Except for moment distribution, which came into use in the s, these methods were developed in their current forms in the second half of the nineteenth century. They are still used for small structures and for preliminary design of large structures. The solutions are based on linear isotropic infinitesimal elasticity and Euler—Bernoulli beam theory. In other words, they contain the assumptions among others that the materials in question are elastic, that stress is related linearly to strain, that the material but not the structure behaves identically regardless of direction of the applied load, that all deformations are small, and that beams are long relative to their depth.
As with any simplifying assumption in engineering, the more the model strays from reality, the less useful and more dangerous the result. There are 2 commonly used methods to find the truss element forces, namely the Method of Joints and the Method of Sections.
Below is an example that is solved using both of these methods. The first diagram below is the presented problem for which we need to find the truss element forces. The second diagram is the loading diagram and contains the reaction forces from the joints.
https://anritacon.tk Since there is a pin joint at A, it will have 2 reaction forces. One in the x direction and the other in the y direction. At point B, we have a roller joint and hence we only have 1 reaction force in the y direction. Let us assume these forces to be in their respective positive directions if they are not in the positive directions like we have assumed, then we will get a negative value for them.

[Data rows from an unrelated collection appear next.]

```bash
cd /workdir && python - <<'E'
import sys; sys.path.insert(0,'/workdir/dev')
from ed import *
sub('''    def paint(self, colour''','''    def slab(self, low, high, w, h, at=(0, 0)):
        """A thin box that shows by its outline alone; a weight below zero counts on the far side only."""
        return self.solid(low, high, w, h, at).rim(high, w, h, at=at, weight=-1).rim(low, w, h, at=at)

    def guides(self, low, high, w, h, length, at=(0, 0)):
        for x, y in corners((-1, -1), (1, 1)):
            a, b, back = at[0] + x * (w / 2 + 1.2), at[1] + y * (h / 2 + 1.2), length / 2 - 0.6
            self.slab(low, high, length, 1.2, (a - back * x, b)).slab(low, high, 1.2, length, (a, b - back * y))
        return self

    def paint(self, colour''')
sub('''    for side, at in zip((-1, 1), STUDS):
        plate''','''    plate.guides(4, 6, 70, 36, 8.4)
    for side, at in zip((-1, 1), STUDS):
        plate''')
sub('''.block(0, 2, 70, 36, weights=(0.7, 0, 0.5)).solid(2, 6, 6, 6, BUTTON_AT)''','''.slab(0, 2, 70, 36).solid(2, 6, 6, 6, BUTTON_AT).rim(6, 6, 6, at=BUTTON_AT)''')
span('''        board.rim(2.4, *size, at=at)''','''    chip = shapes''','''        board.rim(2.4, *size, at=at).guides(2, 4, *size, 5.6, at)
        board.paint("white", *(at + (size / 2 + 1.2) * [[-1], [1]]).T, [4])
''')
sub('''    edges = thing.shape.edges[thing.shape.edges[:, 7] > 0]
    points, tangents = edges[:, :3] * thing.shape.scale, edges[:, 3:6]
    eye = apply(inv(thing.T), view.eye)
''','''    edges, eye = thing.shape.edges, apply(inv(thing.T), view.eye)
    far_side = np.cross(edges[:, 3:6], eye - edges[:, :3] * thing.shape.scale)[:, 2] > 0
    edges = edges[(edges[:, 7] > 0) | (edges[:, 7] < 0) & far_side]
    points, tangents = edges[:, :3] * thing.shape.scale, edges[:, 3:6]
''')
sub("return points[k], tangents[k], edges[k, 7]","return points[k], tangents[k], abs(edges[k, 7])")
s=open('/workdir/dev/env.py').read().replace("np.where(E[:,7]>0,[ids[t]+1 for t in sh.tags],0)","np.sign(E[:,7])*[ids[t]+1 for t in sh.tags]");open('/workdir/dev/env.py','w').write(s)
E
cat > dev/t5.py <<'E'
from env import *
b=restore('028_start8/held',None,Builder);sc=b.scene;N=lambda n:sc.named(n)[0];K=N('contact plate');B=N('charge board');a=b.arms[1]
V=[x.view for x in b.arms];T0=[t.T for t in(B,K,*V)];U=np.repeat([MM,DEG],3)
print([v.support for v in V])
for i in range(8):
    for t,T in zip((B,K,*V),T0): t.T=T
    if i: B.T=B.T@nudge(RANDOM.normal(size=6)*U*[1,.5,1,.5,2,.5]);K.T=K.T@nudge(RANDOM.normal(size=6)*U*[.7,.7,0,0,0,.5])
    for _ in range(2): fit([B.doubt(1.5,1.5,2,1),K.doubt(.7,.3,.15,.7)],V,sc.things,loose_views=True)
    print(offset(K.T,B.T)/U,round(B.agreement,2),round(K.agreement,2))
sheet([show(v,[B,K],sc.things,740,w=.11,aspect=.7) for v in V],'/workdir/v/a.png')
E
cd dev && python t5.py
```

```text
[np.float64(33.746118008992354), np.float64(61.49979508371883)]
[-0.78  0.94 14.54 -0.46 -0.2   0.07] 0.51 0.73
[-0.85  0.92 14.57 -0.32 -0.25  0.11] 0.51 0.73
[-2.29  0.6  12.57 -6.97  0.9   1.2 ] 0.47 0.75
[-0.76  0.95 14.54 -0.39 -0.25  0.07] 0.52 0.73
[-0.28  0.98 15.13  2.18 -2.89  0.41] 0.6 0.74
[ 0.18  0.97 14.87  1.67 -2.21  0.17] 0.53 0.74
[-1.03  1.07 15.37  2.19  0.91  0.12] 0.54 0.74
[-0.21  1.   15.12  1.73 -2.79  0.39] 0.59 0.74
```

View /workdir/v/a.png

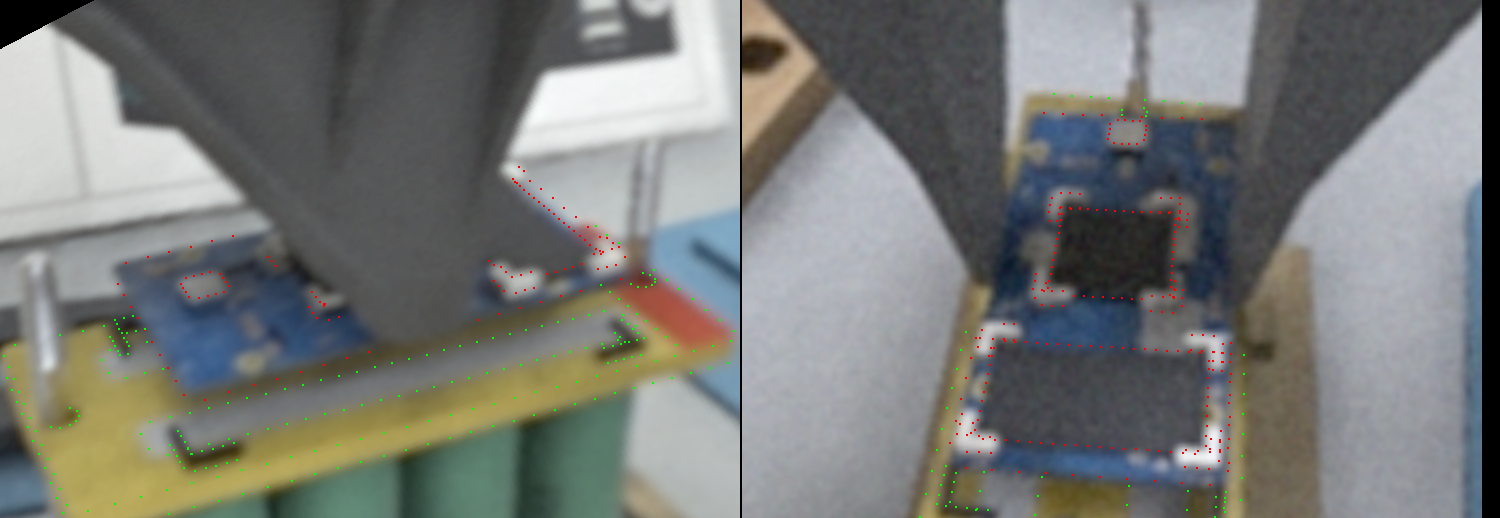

Since the system is in static equilibrium, the sum of forces in any direction is zero and the sum of moments about any point is zero. Therefore, the magnitude and direction of the reaction forces can be calculated.
This type of method uses the force balance in the x and y directions at each of the joints in the truss structure. Although we have found the forces in each of the truss elements, it is a good practice to verify the results by completing the remaining force balances. The truss elements forces in the remaining members can be found by using the above method with a section passing through the remaining members. Elasticity methods are available generally for an elastic solid of any shape.